‘Women’s Suffrage’: Historical Society presents riveting film

PHOTO BY BRENDA AHEARN

On Aug. 18, exactly 101 years to the day after the 19th Amendment to the United States Constitution was ratified, giving women the right to vote, members of the Indian River County Historical Society welcomed visitors to the Courthouse Executive Center to introduce its latest film, “Women’s Suffrage.”

Ruth Stanbridge, County Historian and IRCHS president, noted that COVID had interrupted their previous plan to premiere the video during the amendment’s centennial year.

Prior to the film, Stanbridge introduced a photographic tribute to the late Alma Lee Loy, a trailblazer in her own right and an “enthusiastic supporter of women’s rights,” noting that in 1964 Loy was appointed by the governor to serve as one of the original commissioners on the Florida Commission on the Status of Women. The moving tribute featured photos taken through the decades that highlighted just a few of Loy’s innumerable accomplishments and contributions to the community.

Sean Sexton, Indian River County Poet Laureate, read an affectionate and touching poem titled, “Dear Aunt Lee,” which he explained was addressed as if from Loy’s niece, Robyn Guy, and adding of Loy, “She’s all of our ‘Dear Aunt Lee.”

“It is hard to imagine the life that women lived 100 years ago, and even earlier than that, without the rights that we have today,” said Stanbridge in the Women’s Suffrage video, in which local women spoke about the significance of acquiring the right to vote.

Although Abigail Adams urged her husband in March 1776 to “remember the ladies,” as the Continental Congress was drafting rules for the fledgling democracy, they did not.

At the national level, the hard-fought movement by women’s rights advocates officially began in 1848 at a convention in Seneca Falls, N.Y. There, a group of women drafted a “Declaration of Sentiments” to petition for women’s legal and political rights, including the right to vote.

After decades of debate in Congress, the 19th Amendment was ratified on Aug. 18, 1920.

However, discriminatory hurdles continued to disenfranchise minority women, and men for that matter, until passage of the Voting Rights Act on Aug. 6, 1965.

And while many states and territories recognized women’s suffrage rights before or shortly after 1920, the State of Florida was among the last six to do so, delaying it until May 1969.

Despite that, at the local level, on June 19, 1915, Zena Dreier of Fellsmere became the first woman to cast a ballot south of the Mason-Dixon Line; doing so five years earlier than ratification.

Stanbridge commented on the influential women of the local women’s clubs in Fellsmere, Roseland and Sebastian as well as the Vero Beach Woman’s Club, which was founded in 1915.

As women were not allowed to have their own bank accounts, Stanbridge said they raised money for their building, which still exists, by selling cabbage. “So you can see that women found a way to do things even back then.”

In Fellsmere, she said Zena Dreier, a farmer’s wife, inserted one line into the city’s 1915 incorporation papers that gave women the vote.

“They didn’t read it and they didn’t realize when the governor signed it that it gave women the right to vote,” said County Commissioner Susan Adams with a chuckle. “That’s my favorite part.”

She noted that her mother, former County Commissioner Fran Adams, was the fourth and she is the eighth female county commissioner, adding, “I’m proud to say that my mom and I are the only mother/daughter county commissioners in the state.”

“Women in rural communities and small communities really are the backbone of those communities,” said Fran Adams. “I look back at those women in the early suffrage movement and I’m in awe at how far they traveled to get together to begin this journey for the right to vote. So always fight for it, fight for what’s right and be grateful for all of those who fought ahead of you; and never forget.”

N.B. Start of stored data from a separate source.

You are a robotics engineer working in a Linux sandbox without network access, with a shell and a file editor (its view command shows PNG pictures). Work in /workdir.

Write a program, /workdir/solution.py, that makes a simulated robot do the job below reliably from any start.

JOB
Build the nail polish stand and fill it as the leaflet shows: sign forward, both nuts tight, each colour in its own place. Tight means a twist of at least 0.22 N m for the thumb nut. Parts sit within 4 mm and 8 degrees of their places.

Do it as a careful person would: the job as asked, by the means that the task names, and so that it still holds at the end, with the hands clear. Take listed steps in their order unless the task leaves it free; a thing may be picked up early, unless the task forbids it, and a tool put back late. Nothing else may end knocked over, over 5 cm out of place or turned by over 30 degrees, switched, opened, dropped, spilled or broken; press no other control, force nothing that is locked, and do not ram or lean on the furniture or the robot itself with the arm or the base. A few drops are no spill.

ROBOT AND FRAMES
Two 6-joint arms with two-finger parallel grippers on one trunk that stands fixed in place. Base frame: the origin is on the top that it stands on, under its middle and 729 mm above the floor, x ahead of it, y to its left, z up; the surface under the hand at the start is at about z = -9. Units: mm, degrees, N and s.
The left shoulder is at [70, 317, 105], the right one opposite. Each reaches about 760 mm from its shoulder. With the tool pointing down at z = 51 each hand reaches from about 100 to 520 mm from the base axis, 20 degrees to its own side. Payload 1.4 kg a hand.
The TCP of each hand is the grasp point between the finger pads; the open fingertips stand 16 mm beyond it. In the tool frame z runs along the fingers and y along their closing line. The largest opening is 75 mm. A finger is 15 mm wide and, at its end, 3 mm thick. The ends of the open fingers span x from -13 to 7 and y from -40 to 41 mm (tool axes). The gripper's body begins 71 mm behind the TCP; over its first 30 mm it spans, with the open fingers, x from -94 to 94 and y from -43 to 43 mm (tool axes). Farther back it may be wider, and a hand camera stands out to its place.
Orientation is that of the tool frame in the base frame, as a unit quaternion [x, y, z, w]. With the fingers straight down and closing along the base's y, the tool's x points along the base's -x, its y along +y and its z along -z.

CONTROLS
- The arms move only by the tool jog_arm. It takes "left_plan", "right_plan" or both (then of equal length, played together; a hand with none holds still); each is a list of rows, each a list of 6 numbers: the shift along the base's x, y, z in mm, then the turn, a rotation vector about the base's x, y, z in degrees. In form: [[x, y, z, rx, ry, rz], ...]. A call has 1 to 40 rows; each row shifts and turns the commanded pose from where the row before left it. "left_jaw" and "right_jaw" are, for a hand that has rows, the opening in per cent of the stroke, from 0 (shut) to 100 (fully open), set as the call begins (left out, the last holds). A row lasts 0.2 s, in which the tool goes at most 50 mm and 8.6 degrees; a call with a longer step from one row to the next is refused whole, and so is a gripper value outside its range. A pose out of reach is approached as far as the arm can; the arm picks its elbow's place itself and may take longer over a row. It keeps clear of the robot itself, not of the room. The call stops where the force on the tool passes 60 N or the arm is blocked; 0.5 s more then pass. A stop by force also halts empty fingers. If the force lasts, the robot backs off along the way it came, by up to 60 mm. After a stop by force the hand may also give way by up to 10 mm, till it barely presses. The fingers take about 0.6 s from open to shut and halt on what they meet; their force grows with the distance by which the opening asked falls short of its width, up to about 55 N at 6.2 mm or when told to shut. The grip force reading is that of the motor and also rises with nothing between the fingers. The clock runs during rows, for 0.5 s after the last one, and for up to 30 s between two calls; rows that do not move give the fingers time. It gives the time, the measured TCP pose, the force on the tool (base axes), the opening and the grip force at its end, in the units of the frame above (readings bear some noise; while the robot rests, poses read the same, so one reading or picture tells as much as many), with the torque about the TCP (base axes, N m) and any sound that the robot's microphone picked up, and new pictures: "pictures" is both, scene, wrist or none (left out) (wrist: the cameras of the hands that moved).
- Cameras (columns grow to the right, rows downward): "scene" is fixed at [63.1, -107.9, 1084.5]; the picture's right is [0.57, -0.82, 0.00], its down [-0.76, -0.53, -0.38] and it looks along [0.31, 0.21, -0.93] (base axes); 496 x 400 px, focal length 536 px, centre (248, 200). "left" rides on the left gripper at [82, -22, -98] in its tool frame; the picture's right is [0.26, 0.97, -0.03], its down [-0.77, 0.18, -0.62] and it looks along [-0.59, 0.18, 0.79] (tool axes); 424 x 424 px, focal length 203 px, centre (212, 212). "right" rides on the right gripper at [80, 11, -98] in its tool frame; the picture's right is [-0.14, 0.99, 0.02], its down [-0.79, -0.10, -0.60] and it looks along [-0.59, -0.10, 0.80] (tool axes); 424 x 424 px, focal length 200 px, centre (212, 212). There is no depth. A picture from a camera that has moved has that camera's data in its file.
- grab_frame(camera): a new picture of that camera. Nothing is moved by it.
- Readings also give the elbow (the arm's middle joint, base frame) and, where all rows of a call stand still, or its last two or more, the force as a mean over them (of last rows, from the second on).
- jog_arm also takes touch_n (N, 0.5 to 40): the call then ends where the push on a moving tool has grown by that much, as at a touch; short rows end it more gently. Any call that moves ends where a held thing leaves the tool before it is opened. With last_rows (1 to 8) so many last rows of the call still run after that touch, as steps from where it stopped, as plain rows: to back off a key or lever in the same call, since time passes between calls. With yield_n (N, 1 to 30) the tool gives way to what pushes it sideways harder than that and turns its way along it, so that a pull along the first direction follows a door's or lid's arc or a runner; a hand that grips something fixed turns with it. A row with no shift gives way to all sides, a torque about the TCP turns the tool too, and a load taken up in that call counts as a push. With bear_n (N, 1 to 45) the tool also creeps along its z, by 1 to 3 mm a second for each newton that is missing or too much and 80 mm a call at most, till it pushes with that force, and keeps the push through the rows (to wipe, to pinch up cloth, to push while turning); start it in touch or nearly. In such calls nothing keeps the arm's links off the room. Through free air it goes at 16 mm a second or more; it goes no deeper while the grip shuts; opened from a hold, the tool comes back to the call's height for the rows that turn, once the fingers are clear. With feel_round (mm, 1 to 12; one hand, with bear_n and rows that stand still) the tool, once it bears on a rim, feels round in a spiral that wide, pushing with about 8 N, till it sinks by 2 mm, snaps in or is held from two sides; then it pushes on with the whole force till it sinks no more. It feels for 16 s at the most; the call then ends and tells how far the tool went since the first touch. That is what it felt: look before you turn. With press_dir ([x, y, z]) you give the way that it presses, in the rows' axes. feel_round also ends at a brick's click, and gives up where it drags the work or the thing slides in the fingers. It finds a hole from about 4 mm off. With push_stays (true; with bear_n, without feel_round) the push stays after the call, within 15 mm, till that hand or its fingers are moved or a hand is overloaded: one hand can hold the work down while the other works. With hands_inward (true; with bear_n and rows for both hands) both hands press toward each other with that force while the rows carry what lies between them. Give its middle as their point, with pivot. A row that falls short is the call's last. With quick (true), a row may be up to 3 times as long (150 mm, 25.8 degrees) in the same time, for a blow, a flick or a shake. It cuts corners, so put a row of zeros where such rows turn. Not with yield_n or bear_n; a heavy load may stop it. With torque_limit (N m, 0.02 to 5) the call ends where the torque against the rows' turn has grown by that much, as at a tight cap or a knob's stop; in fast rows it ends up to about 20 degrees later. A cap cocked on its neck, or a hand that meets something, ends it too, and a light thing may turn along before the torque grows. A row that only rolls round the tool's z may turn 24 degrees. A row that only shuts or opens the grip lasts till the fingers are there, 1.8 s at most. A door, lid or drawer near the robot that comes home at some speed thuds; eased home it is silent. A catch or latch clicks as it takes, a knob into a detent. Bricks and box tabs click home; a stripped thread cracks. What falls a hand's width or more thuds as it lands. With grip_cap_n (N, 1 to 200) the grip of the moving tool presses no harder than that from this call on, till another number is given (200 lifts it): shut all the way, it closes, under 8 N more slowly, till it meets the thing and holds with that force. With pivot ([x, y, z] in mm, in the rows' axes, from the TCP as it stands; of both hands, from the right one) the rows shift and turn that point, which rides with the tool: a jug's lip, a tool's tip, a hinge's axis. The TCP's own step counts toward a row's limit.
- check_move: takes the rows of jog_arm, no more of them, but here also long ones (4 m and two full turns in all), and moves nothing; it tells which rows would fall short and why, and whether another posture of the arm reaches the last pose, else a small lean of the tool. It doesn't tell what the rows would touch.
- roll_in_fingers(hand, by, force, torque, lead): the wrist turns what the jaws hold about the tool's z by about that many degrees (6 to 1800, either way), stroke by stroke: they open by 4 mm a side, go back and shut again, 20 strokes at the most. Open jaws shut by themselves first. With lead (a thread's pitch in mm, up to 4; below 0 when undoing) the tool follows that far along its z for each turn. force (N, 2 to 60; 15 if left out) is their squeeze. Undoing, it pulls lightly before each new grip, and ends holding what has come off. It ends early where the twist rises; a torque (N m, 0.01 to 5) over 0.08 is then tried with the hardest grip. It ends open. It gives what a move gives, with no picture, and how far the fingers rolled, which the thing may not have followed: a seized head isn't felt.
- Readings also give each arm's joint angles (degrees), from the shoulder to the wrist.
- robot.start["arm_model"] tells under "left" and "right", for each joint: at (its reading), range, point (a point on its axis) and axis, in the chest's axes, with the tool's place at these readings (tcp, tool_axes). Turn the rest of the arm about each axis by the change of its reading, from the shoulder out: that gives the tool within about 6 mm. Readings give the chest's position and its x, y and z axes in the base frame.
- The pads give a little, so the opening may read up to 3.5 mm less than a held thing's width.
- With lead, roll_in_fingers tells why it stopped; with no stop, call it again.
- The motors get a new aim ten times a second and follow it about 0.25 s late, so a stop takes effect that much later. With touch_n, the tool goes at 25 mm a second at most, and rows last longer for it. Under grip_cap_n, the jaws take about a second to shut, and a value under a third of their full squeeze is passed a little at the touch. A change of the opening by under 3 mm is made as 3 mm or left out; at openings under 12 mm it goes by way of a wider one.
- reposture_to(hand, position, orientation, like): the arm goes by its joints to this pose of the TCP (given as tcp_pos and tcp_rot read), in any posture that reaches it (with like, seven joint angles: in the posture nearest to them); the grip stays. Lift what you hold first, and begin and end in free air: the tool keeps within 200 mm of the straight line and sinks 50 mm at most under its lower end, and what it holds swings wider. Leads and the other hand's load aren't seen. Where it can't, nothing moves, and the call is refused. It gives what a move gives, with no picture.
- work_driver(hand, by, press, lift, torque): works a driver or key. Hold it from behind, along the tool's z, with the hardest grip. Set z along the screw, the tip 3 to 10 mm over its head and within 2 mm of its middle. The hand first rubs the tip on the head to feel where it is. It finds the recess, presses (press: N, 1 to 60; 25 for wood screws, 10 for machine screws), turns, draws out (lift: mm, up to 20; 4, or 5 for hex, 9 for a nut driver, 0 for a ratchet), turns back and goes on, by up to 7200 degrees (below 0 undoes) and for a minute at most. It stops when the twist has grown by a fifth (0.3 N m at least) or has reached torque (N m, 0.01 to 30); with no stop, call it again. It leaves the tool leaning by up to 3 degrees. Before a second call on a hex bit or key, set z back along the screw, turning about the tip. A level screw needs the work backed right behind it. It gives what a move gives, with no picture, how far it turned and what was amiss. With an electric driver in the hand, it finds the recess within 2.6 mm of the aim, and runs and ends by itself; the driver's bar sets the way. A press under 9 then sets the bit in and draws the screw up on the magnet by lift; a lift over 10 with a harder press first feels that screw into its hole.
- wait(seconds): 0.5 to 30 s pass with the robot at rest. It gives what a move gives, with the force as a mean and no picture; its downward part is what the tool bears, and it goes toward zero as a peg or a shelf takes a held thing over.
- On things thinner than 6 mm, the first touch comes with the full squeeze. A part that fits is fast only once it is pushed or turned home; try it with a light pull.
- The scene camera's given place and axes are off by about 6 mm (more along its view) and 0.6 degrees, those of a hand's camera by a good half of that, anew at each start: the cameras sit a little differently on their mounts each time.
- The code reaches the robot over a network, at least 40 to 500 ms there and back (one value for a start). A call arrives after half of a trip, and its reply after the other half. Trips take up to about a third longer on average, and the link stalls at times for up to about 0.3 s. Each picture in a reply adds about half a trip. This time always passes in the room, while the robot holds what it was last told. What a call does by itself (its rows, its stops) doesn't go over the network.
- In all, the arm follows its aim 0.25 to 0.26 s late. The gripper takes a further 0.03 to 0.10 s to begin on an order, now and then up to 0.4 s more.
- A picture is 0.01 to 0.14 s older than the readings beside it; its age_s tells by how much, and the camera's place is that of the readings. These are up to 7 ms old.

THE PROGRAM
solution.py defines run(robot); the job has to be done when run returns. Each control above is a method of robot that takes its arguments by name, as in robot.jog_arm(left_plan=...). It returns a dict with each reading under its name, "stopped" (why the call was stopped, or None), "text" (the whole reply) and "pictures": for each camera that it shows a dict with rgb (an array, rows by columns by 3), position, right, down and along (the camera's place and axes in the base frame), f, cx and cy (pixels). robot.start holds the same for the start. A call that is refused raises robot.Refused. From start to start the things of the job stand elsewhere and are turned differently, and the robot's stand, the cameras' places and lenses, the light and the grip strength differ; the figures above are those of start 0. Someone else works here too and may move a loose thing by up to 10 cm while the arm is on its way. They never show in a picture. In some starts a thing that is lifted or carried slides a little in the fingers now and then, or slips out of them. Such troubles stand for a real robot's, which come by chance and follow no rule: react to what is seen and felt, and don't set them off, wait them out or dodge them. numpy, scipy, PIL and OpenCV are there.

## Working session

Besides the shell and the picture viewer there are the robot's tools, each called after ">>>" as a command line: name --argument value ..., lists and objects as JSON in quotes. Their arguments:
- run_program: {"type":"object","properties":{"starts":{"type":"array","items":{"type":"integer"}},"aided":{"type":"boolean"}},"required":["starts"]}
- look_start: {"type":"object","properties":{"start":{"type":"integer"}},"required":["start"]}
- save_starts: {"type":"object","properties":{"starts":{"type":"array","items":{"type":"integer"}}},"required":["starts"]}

First-time voters Charlotte Feagin and Kylie Oakes, who were seniors at Saint Edward’s School at the time of the taping, commented that even 100 years later, they feel that it is their duty and responsibility to voice their opinions and take a stance, just as Dreier and others like her had done.

“Voting opened up a whole trend of empowerment for women, and nowadays you see that more women are holding office and are more engaged,” said Leslie Swan, Indian River County’s supervisor of elections.

“It’s a privilege to represent women, who now vote probably 3 percent more than men do,” said Carol Jean Jordan, Indian River County’s tax collector. “We’ve never had a woman governor in the state of Florida; what a loss for us.”

Jonnie Mae Perry, executive director of the Gifford Community and Cultural Resources Center, noted that despite being awarded the right to vote, Blacks, particularly in the south, were kept from casting their ballots through other means.

“The struggle and the fight continued in the Black community, along with Civil Rights,” said Perry. “I don’t think the young people today realize the struggle, the blood, the lives that were shed in order to have opportunities to vote, particularly in the Black community. This is a challenge and a call to action. Vote.”